2. 5. Explications métacognitives

Pour conclure sur les théories psychologiques de l’effet de pratique distribuée, nous trouvons pertinent de présenter les hypothèses liées au comportement volontaire d’apprentissage réalisé par le sujet. En effet, jusqu’à présent, nous n’avons considéré que des théories qui font abstraction du sujet en situation d’apprentissage, de ses choix, de ses motivations, et de ses stratégies. Il est cependant évident que les choix du sujet -notamment dans des tâches où le celui-ci doit apprendre du matériel dans le but de s’en souvenir plus tard- en termes d’allocation de ressources cognitives, de stratégies d’apprentissage, d’effort engagé ou non à la tâche, et tout ce qui constitue ce qu’on appelle la métacognition, peuvent entrer en ligne de compte dans les effets mnésiques.

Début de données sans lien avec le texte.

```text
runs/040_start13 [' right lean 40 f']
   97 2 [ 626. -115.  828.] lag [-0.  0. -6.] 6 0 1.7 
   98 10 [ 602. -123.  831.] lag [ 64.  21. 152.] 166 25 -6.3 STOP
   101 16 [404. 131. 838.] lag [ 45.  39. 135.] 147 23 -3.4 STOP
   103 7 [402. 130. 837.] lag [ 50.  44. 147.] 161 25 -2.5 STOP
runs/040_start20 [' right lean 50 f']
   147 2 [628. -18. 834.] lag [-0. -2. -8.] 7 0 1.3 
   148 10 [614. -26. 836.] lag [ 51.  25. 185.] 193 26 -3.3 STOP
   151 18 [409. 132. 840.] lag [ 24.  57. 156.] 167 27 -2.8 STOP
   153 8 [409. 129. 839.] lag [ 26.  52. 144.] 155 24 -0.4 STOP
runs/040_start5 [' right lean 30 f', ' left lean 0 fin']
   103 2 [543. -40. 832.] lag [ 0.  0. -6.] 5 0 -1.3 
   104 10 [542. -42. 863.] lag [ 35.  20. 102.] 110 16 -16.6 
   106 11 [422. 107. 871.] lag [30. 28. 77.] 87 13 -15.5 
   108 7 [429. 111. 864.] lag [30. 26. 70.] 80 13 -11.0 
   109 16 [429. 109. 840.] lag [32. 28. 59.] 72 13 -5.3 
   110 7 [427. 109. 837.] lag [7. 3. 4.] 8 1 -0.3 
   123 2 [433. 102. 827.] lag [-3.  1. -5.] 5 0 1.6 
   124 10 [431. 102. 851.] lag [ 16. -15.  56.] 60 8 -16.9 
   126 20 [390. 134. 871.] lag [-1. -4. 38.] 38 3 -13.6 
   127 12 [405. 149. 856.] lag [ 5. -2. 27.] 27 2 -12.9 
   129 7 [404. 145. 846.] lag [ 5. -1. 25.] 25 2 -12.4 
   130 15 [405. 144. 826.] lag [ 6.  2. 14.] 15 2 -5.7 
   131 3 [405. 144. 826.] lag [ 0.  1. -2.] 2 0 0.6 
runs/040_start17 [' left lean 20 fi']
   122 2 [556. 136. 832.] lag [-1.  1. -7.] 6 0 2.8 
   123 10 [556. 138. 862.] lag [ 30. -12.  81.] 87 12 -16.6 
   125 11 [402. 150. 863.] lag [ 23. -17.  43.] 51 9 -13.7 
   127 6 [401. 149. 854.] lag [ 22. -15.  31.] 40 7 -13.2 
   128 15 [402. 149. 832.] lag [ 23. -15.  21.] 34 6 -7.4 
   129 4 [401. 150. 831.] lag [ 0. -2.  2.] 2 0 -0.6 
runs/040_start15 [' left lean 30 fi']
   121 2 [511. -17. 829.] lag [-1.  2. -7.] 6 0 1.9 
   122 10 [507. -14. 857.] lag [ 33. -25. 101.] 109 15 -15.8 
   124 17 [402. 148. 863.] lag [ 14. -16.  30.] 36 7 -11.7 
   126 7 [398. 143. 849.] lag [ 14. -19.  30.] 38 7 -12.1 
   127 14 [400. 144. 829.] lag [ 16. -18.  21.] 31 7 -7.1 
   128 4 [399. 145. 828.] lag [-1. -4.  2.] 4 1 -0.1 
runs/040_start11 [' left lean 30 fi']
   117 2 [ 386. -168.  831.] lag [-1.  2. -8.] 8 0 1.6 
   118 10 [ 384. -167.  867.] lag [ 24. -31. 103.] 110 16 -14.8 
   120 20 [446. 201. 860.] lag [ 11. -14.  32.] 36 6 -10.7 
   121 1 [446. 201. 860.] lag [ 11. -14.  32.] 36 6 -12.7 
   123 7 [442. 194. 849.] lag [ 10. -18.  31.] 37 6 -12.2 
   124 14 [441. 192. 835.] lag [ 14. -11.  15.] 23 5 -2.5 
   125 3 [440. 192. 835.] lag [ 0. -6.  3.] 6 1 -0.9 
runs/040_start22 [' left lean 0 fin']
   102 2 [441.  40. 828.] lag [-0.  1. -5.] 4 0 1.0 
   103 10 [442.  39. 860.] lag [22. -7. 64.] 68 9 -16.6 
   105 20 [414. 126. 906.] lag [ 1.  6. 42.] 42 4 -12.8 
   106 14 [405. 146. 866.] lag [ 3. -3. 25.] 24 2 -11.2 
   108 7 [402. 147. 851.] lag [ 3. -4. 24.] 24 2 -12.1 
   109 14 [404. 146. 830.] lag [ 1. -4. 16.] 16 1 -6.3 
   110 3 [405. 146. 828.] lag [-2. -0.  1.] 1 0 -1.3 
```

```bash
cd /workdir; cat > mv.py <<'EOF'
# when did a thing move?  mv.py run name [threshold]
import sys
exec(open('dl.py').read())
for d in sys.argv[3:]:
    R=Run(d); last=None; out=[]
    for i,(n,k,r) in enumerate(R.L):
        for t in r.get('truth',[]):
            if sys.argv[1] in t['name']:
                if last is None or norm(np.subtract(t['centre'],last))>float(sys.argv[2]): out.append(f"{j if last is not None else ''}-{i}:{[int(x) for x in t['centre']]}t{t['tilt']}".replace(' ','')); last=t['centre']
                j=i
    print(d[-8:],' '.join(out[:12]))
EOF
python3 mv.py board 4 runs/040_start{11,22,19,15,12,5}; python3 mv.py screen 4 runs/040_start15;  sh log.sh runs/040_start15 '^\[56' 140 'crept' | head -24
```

Ces phénomènes pourraient s’ajouter à ceux qui échappent à la volonté et à la conscience du sujet, comme la variabilité de l’encodage, la récupération en phase d’étude, etc. Ces considérations sont particulièrement pertinentes dans des situations relativement écologiques telles qu’un apprentissage sur plusieurs jours, qui nécessitent un certain engagement de la part du sujet.

En 2005, Bahrick et Hall ont été parmi les premiers à mettre en avant cette notion de métacognition comme facteur explicatif des effets de pratique distribuée ; ils se sont concentrés en particulier sur les situations dans lesquelles l’apprentissage a lieu sur le long terme, c’est-à-dire sur au moins plusieurs jours. Les auteurs insistaient sur le fait qu’il faut prendre en considération les processus cognitifs qui se produisent au moment de l’apprentissage car ils joueraient un rôle causal dans le niveau de rétention ultérieur. Par exemple, les expériences de Bahrick (1979) et Bahrick et al. (1993 ; voir la section 1.3.2) ont montré que de très longs intervalles entre les sessions d’apprentissage sont associés à de faibles performances pendant l’apprentissage, contrairement à des sessions rapprochées. En revanche, de très longs intervalles entre les sessions d’apprentissage sont associés à une meilleure rétention ultérieure de l’information, par rapport à des intervalles plus courts. (Dans les expériences de Bahrick et collaborateurs, les phases d’apprentissage étaient constituées d’essais de type Test-étude, ce qui permet de rendre compte des performances du sujet pendant l’apprentissage.) Pour expliquer ces résultats, les auteurs faisaient l’hypothèse suivante : les différentes stratégies engagées par le sujet pour apprendre peuvent avoir une durée d’efficacité variable. Mais on ne peut se rendre compte que la stratégie que l’on utilise n’est pas efficace qu’en faisant l’expérience d’un échec de récupération. Si tous les IIR sont courts le sujet ne fera pas l’expérience de l’échec (i.e., il réussira les tests), et ne changera donc pas de stratégie. À l’inverse, si les IIR sont longs, le sujet fera plus probablement l’expérience que ses stratégies antérieures n’étaient pas efficaces, et sera amené à les perfectionner.

Les expériences réalisées dans l’étude de Bahrick et Hall (2005) ont montré que les sujets étaient plus enclins à changer de stratégie d’apprentissage lorsque les IIR étaient longs que lorsque les IIR étaient courts et que cela était bénéfique pour la rétention ultérieure. En outre, les temps d’étude, décidés par les sujets, étaient également plus longs pour les items auxquels ils n’avaient pas pu répondre correctement juste auparavant. Ainsi les sujets adaptaient leurs stratégies en fonction des succès ou échecs aux tests. Il est raisonnable de penser que, d’une façon générale, les sujets ajustent leurs stratégies d’apprentissage même lorsque des essais de type Etude seule sont employés pendant la phase d’apprentissage. Par exemple, lors de la répétition d’un item, il est possible que les sujets tiennent ce type de discours intérieur : « Je reconnais ce pseudomot, mais je n’aurais pas pu me souvenir de sa traduction » et perfectionnent alors leur apprentissage. De la même façon, si l’IIR est trop long, il est probable que les sujets ne reconnaissent pas l’item répété et qu’ils remettent en jeu la même stratégie d’apprentissage qui s’était révélée inefficace.

Ces considérations mettent donc en avant l’idée qu’il ne faut pas négliger les comportements délibérés du sujet dans l’explication des effets de pratique distribuée.